Technology has advanced at an exponential pace, especially in the field of machine learning. Now, Keras, TensorFlow, PyTorch, and countless other libraries allow the composition of complex neural networks in short order. Amazon’s elastic cloud service offers near unlimited computational power for costs that even a pizza-and-beer-consuming collegian can manage.

This provides opportunities to replace domain knowledge with raw computational power. Were my friend and I to undertake the same problem in 2022, we could simply gather all available data for hundreds of thousands of historical baseball games, train an artificial neural network with as many layers as are required, and likely would produce an even more accurate model than the one that made us a few bucks in summers long ago.

But this approach has its own limitations.

Robustness

AE is currently developing machine learning algorithms for interpreting neural data. One such application under investigation is “thought-to-text.” A person with chronic paralysis is asked to attempt the motion required to write a letter upon a page. Of course, the paralysis prevents their hand from moving. In the meantime, data is collected from an array of electrodes implanted in their motor cortex. Finally, an algorithm decodes the patterns in neural data to estimate the velocity of their hand, or more precisely, the intended velocity.
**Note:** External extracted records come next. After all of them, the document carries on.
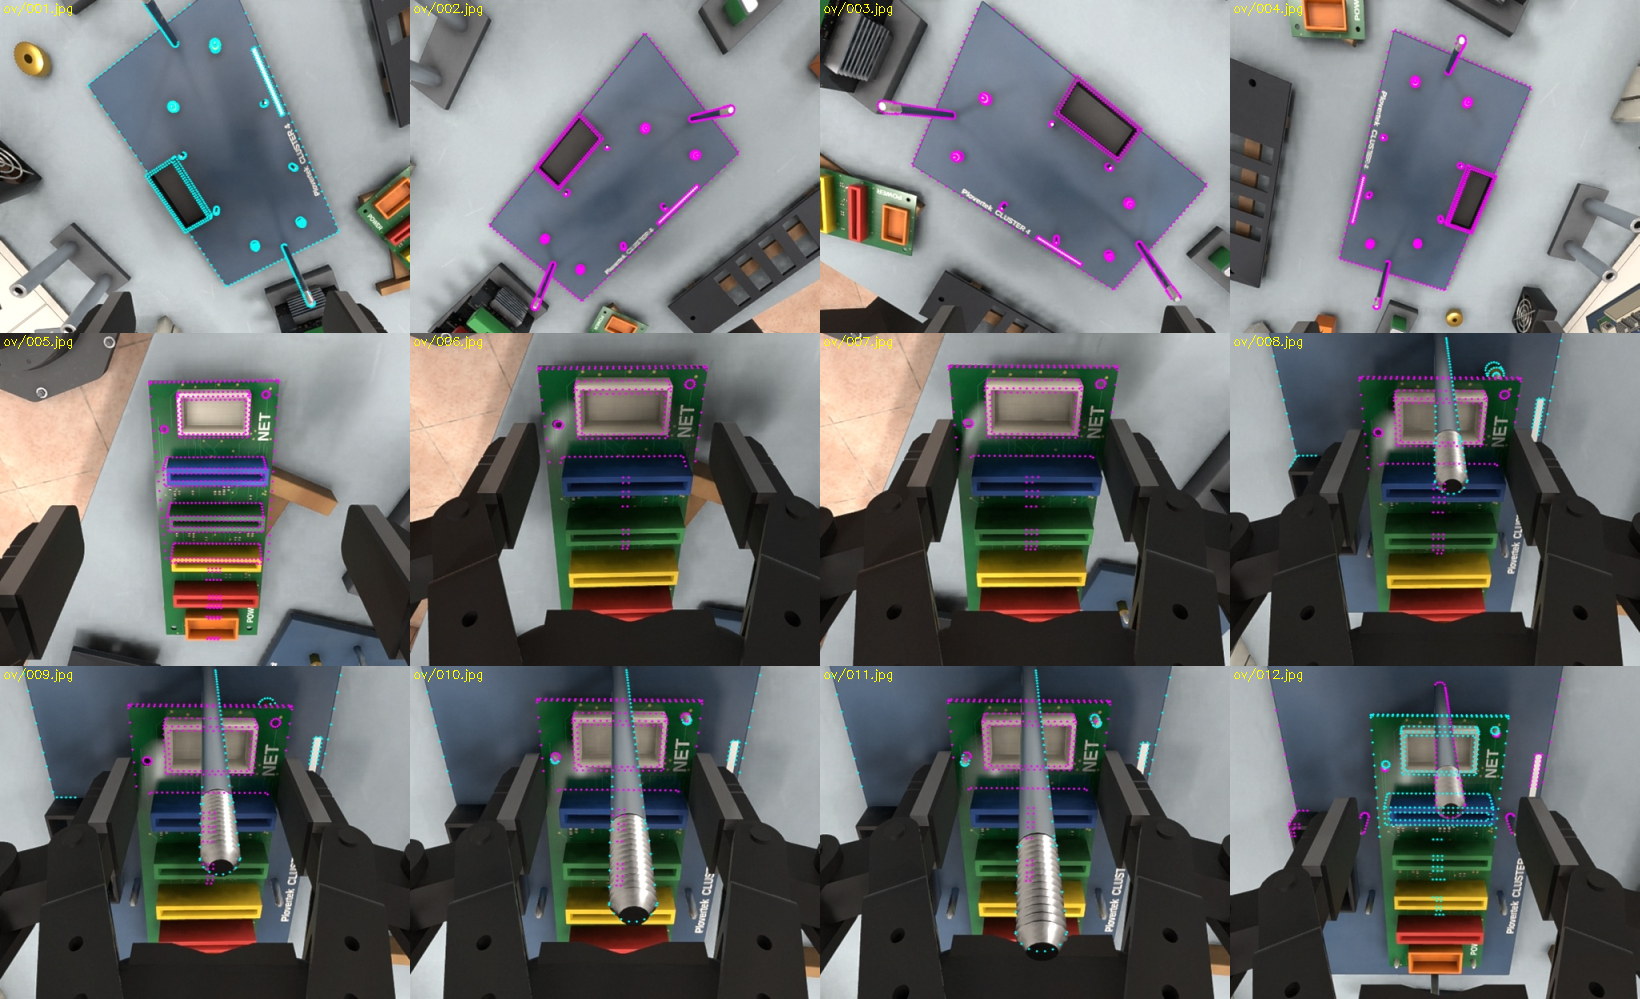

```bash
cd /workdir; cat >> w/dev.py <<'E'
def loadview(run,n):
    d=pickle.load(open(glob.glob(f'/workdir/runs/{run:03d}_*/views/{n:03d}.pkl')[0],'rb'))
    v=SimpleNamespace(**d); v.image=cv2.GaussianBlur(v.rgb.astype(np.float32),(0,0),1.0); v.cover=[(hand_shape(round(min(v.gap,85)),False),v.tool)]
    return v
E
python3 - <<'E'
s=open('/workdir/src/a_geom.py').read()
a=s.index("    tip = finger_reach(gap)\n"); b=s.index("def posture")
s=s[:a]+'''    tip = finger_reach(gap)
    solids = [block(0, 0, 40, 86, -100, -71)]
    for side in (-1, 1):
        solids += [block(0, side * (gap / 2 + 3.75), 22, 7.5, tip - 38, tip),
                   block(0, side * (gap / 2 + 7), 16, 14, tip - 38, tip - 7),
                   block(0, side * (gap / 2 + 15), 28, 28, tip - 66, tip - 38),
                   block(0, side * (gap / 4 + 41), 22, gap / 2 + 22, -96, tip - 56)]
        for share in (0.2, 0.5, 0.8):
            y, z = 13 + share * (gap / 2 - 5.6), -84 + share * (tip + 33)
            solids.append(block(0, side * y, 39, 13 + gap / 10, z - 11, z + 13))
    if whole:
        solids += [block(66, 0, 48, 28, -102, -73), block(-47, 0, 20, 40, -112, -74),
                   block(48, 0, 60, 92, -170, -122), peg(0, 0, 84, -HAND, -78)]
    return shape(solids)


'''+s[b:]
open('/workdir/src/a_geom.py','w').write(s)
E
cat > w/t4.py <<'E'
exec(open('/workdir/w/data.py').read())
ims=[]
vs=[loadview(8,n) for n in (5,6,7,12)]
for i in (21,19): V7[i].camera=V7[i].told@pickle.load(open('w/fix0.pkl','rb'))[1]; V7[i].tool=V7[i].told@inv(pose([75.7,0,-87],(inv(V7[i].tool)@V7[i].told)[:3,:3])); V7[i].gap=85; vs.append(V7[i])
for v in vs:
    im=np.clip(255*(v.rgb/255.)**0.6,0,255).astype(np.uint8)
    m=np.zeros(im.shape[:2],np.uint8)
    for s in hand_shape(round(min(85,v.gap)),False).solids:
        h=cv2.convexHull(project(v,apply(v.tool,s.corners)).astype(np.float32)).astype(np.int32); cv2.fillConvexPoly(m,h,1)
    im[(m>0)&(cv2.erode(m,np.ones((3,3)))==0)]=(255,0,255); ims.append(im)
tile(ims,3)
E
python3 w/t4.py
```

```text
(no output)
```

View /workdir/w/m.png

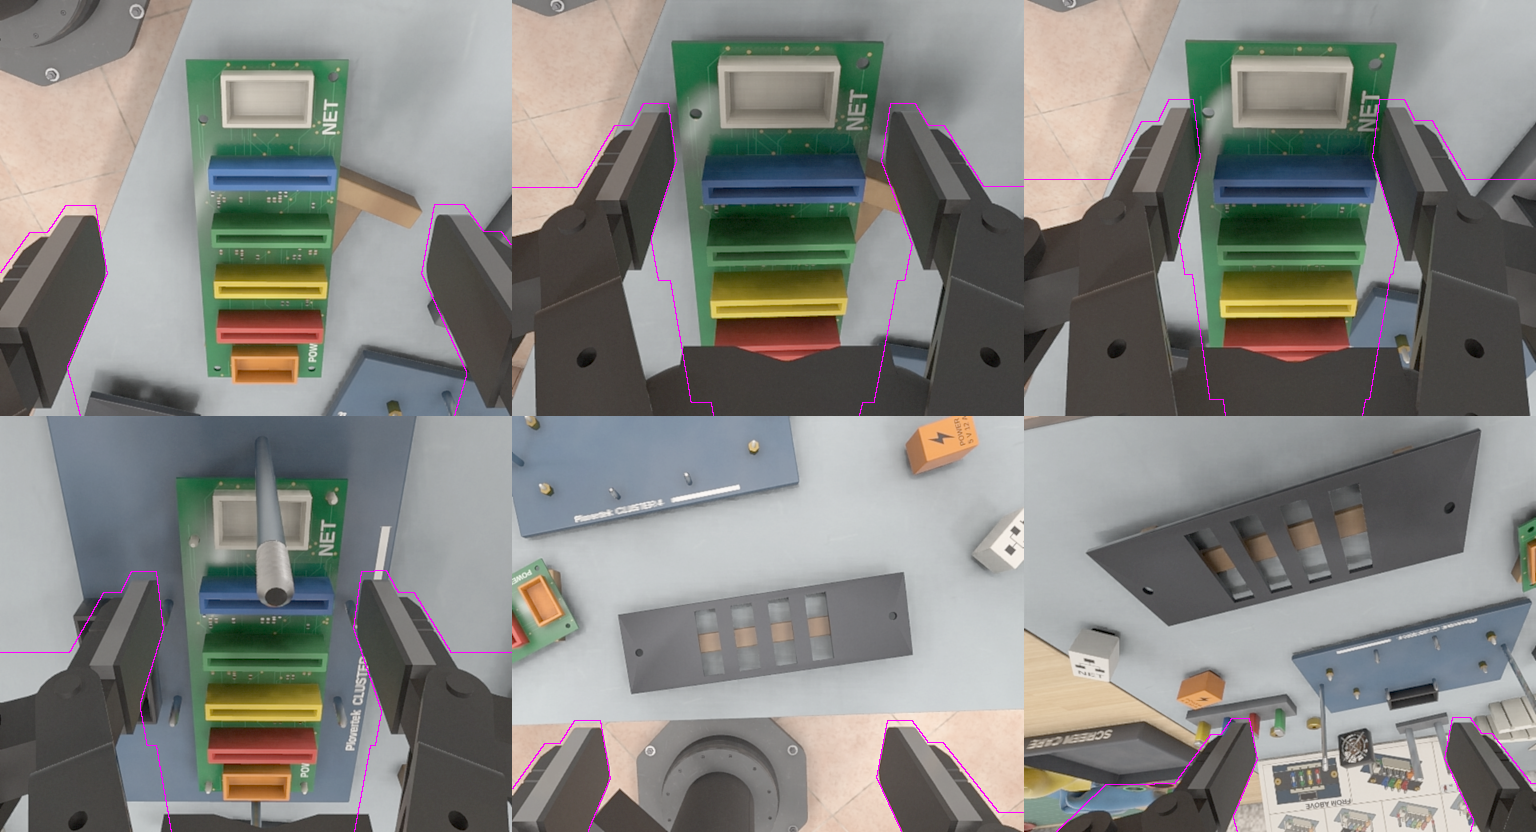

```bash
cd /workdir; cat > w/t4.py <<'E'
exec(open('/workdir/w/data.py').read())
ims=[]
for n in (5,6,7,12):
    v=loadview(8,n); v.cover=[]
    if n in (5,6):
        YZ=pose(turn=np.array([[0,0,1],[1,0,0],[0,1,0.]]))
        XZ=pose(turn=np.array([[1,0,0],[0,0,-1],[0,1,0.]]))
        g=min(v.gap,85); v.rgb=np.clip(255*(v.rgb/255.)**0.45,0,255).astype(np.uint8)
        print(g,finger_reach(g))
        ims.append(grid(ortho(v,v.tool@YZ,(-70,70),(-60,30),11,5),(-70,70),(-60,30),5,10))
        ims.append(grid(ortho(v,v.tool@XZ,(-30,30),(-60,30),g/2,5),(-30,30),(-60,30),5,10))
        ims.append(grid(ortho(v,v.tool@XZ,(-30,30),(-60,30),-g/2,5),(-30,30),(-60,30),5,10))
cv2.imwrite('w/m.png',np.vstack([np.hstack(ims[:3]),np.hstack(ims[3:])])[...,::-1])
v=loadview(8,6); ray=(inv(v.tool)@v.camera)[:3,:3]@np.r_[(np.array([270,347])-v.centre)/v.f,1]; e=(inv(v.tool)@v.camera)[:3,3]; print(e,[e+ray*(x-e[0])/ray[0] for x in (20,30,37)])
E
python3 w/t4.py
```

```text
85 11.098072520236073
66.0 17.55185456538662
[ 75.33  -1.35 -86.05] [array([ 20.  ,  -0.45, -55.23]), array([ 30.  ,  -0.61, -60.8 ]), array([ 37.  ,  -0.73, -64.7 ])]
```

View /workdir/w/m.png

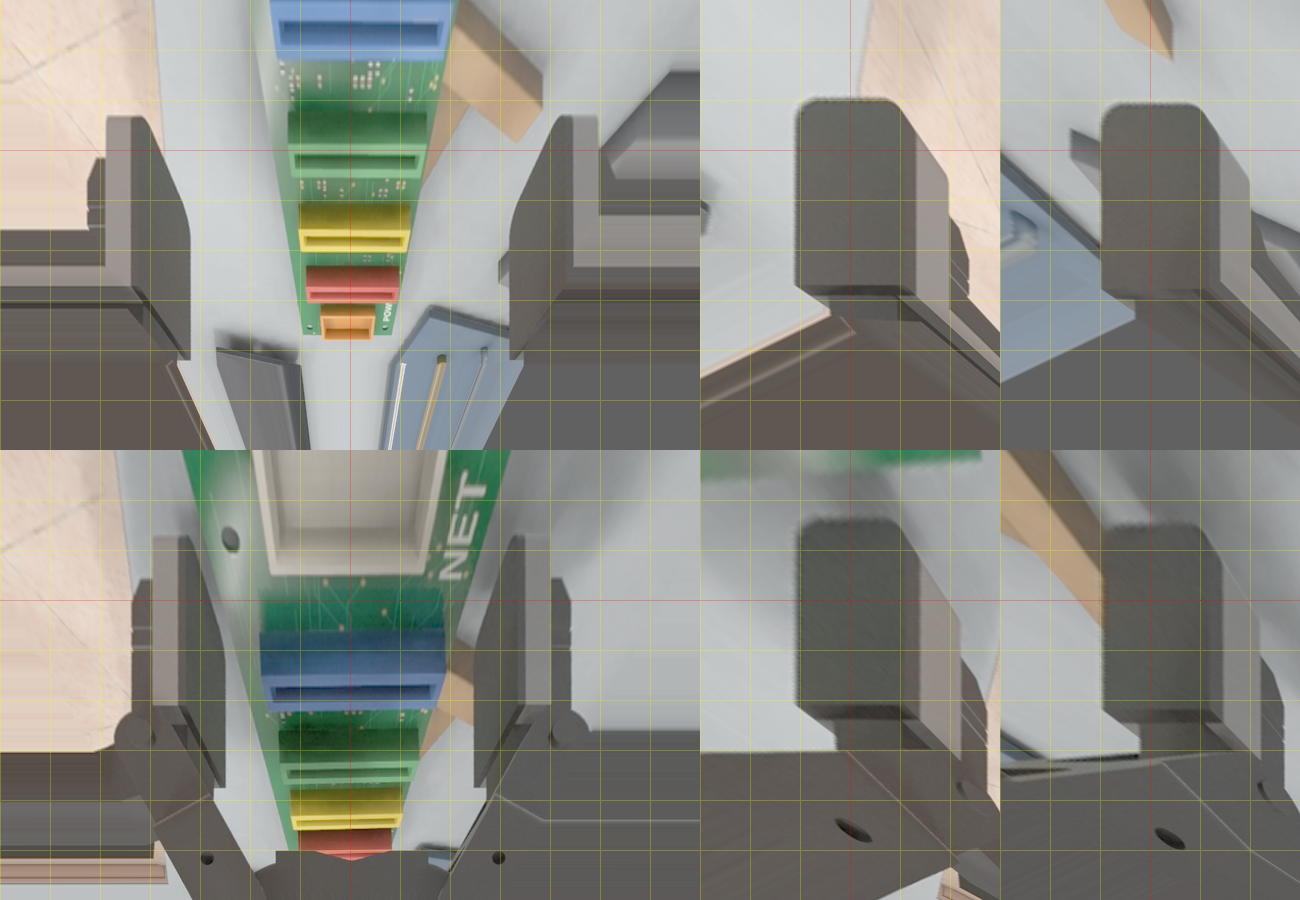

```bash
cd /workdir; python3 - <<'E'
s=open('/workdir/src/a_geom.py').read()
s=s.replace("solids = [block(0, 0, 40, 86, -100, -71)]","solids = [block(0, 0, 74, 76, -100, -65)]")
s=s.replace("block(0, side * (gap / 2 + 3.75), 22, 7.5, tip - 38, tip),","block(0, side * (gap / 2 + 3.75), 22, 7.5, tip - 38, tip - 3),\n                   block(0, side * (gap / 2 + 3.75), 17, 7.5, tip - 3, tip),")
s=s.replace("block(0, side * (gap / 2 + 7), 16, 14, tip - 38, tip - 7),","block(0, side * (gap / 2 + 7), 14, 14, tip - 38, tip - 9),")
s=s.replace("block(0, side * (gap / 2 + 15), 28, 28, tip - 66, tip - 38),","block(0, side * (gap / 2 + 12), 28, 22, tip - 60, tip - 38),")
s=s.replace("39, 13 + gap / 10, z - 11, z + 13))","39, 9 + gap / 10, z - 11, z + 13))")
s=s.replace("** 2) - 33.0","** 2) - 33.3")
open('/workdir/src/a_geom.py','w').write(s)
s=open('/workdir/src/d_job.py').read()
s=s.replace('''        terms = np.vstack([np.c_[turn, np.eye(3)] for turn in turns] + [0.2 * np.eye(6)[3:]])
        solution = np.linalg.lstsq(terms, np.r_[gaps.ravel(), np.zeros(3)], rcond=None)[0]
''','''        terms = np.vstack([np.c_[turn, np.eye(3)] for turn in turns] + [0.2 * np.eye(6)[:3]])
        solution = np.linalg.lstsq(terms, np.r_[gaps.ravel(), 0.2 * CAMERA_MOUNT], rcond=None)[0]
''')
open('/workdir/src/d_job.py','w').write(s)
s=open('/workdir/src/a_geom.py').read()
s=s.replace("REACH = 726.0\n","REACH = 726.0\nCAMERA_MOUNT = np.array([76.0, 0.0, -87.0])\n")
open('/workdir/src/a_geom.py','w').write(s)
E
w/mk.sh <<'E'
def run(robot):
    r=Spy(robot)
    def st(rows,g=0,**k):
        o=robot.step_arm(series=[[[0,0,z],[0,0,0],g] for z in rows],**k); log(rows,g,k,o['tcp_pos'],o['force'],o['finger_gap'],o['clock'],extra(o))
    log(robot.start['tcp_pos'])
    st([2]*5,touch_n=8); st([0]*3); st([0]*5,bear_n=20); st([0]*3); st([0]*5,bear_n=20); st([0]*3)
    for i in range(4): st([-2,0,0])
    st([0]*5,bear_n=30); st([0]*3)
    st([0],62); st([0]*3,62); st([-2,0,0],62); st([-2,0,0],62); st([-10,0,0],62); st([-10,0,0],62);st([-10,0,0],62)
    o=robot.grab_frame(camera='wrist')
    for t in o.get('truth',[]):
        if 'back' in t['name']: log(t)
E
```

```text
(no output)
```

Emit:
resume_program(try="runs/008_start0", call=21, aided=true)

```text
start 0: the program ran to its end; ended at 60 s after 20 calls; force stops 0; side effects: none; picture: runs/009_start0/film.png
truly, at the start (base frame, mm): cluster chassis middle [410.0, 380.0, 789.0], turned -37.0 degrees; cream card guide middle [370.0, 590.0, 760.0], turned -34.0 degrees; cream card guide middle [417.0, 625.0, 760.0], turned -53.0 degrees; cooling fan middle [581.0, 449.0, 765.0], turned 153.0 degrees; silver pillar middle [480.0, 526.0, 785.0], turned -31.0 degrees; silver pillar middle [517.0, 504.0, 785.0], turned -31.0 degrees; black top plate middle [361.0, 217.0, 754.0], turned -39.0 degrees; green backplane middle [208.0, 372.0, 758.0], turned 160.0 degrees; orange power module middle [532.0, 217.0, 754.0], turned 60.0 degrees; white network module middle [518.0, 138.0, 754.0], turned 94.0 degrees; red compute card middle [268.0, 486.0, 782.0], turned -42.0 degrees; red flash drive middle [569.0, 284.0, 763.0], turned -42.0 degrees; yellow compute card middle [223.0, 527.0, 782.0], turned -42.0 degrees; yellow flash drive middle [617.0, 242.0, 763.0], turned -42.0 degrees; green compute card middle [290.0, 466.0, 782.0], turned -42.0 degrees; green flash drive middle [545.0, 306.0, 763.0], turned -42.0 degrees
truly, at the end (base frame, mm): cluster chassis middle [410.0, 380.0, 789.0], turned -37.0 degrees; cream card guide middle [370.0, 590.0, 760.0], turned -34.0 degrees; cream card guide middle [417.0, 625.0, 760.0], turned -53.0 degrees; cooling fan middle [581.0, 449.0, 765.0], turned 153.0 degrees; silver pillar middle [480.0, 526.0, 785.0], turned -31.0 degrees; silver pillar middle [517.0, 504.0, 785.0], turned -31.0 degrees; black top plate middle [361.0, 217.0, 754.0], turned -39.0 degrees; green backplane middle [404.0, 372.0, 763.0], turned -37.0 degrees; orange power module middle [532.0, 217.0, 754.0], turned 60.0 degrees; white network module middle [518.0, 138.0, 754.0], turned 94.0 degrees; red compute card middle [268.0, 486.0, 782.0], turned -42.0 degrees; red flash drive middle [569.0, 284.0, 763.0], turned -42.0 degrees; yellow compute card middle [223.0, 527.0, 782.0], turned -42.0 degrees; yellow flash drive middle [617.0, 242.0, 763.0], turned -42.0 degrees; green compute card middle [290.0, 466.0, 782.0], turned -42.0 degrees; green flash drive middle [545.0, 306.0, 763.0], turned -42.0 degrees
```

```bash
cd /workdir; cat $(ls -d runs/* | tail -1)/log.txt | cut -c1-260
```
Beginning from a specific location, those velocities form lines and curves. Another algorithm attempts to infer, from those lines and curves, the letter the subject intended to draw. Ultimately, large language models can be used to correct the words implied by these characters, revealing the subject’s desired words and sentences.1

But among the challenges in developing algorithms for BCI is robustness across time. Is an algorithm calibrated on a brain today capable of the same level of performance next week? Next month? Next year? Clearly, there are consistent patterns in neural activity that persist over long periods. Knowledge, memories, recognition are all relatively durable. And yet, BCI users are currently required to calibrate the system, a tedious and time consuming process, only to repeat the process just days later.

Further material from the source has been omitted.